Cellular localization of Btn2p remains controversial. Although one group showed cytoplasmic localization for this protein (Chattopadhyay et al, 2000), a recent paper from Kama et al (2007) claimed colocalization of Btn2p with late endosomal markers. We reproduced the results of the latter report finding punctate localization of Btn2p–green fluorescent protein (GFP) (using the plasmids from Kama et al), as well as GFP–Btn2p (using genomic replacement of the wild-type gene in strain BY241 [URE3] with GAL1 promoter–GFP–BTN2). Both GFP–Btn2p and Btn2p–GFP were functional, as they were able to cure [URE3] with similar efficiency as Btn2p itself (data not shown). Both hybrids behaved similarly and could be detected usually as one or two dots per cell close to the nucleus (Figure 3A and B). However, under strong overexpression under the TEF2 promoter on a high-copy plasmid, Btn2p–GFP is easily detected in the cytoplasm as well (Figure 3A).

Figure 3.

Figure 3

Open in a new tab

Cellular localizations of Btn2p and Cur1p. (A) Expression of Btn2–GFP from a single-copy plasmid (pRS316-Btn2-GFP) and from a high-copy plasmid (pH400tef2-Btn2-GFP). (B) Perinuclear localization of Btn2–RFP (expressed from pRS316-Btn2-RFP) is shown by comparison with nucleoplasmic protein GFP–Pus1. (C) The colocalization of GFP–Cur1 and RFP–Pus1 indicates the nuclear localization for Cur1p.

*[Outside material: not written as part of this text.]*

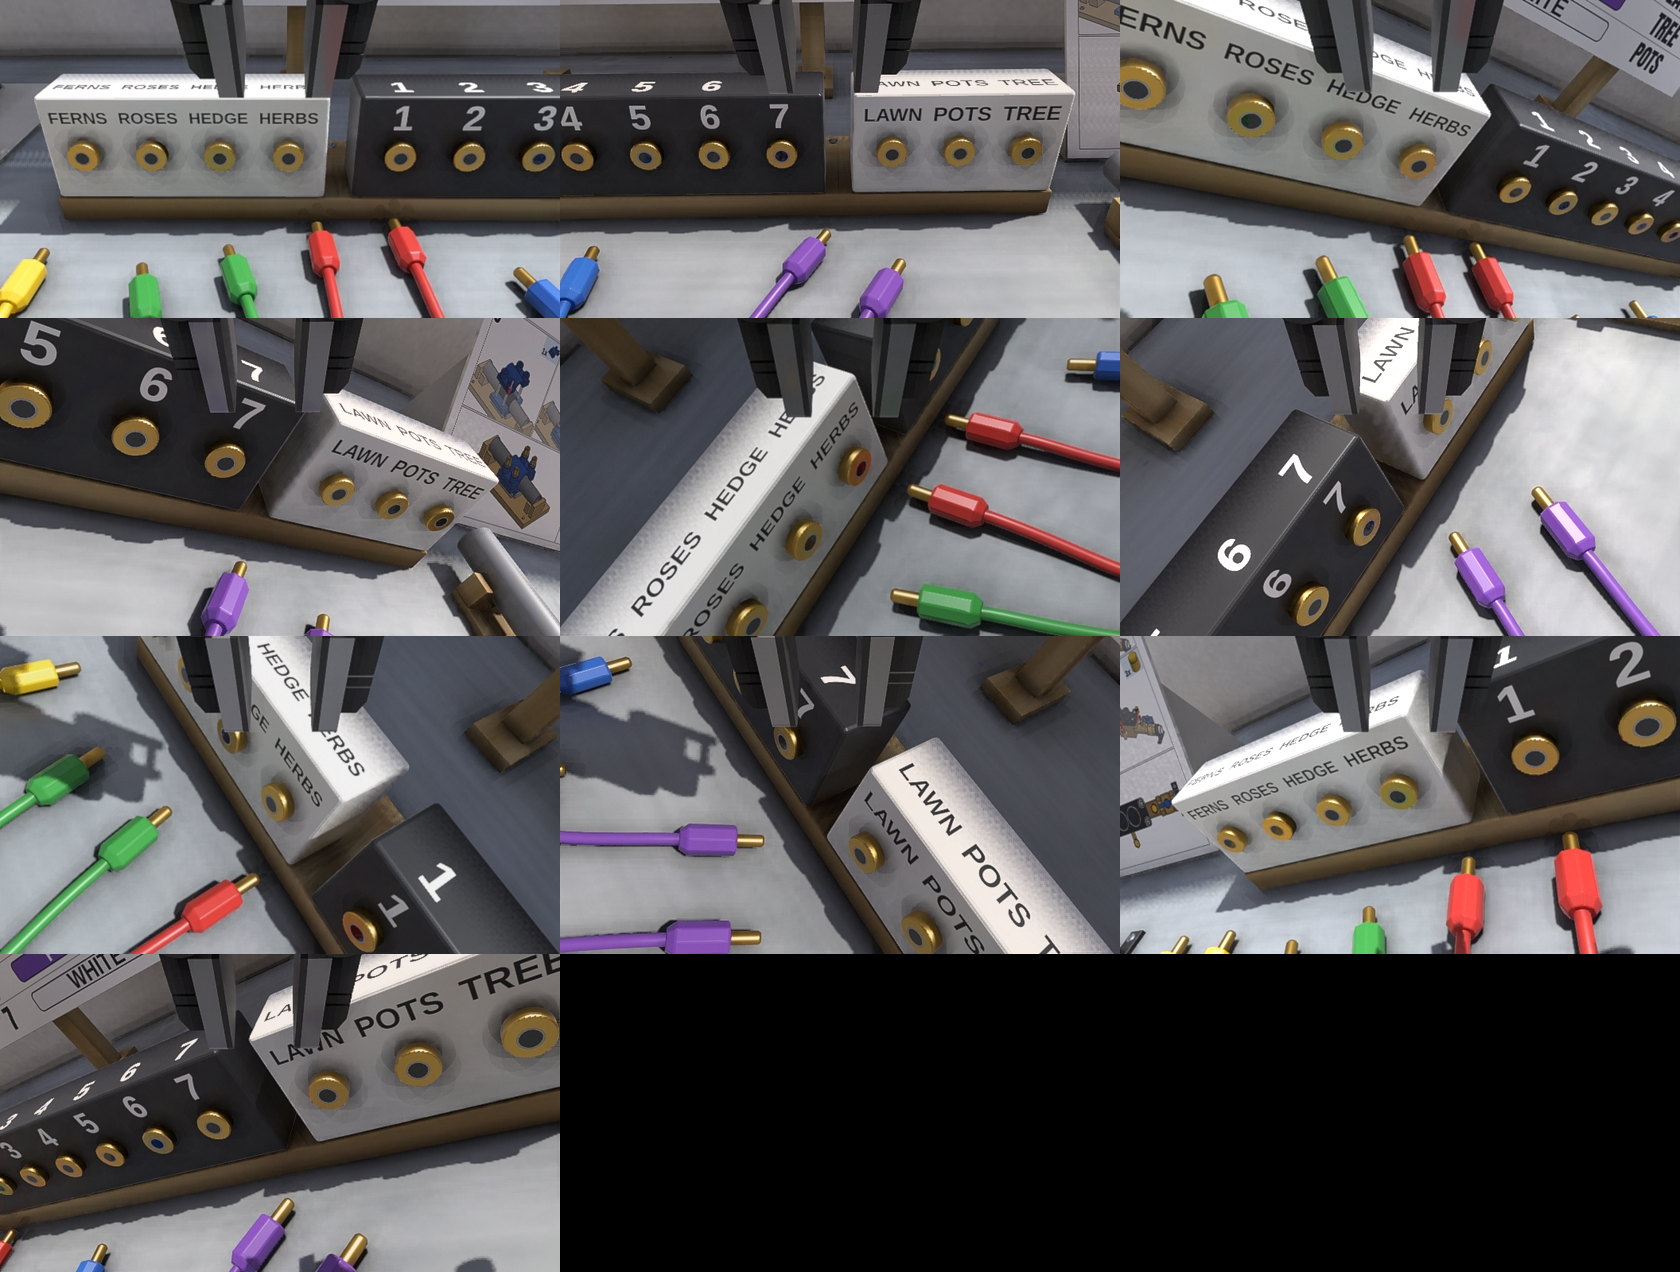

To determine the domain(s) of Btn2p responsible for the prion curing and localization, we made two N-terminal deletions in Btn2p–GFP (resulting in amino acids 54–410 or 100–410 of Btn2p fused to GFP) and two C-terminal ones in GFP–Btn2p (GFP fused to either amino acids 1–233 or 1–277 of Btn2p). On overexpression, each of these mutants could cure BY241 [URE3] v1 with varying efficiency, but residues 100–233 could not (Table IV). Interestingly, some mutants showed multiple dots per cell instead of the one or two seen with the full-length protein (Supplementary Figure 1).

Table 4.

Curing (%) of BY241 [URE3] v1 by deletion derivatives of Btn2p–GFP

Time (h) 54–410 aa 100–410 aa 1–233 aa 1–277 aa 100–233 aa 1–410 aa (wild type)
0 1 0.5 0.5 0.5 0.5 1
13 27 10 20 4 0.5 30
30 52 25 50 8 0.5 60
Either wild-type Btn2p or Btn2p deletion mutants fused with GFP were overproduced under a GAL1 promoter in BY241 [URE3] v1. Cells were spread on ½ YPD plates and prion loss was counted. The first row represents the coded amino acids for each Btn2p mutant; the first column shows the time of induction on galactose and the table contains the percentage of cured cells for each combination. The data from two independent experiments were combined; standard variation was about 15%.
Open in a new tab

Unlike Btn2p, Cur1p shows nuclear localization (Figure 3C) as determined in strain BY241 [URE3] GAL1 promoter–GFP–CUR1. This unexpected finding indicates that despite the homology between these proteins, the actual mechanisms underlying the curing effect may be different. Alternatively, they both may partially escape their normal localization on overproduction and affect [URE3] propagation in the cytosol.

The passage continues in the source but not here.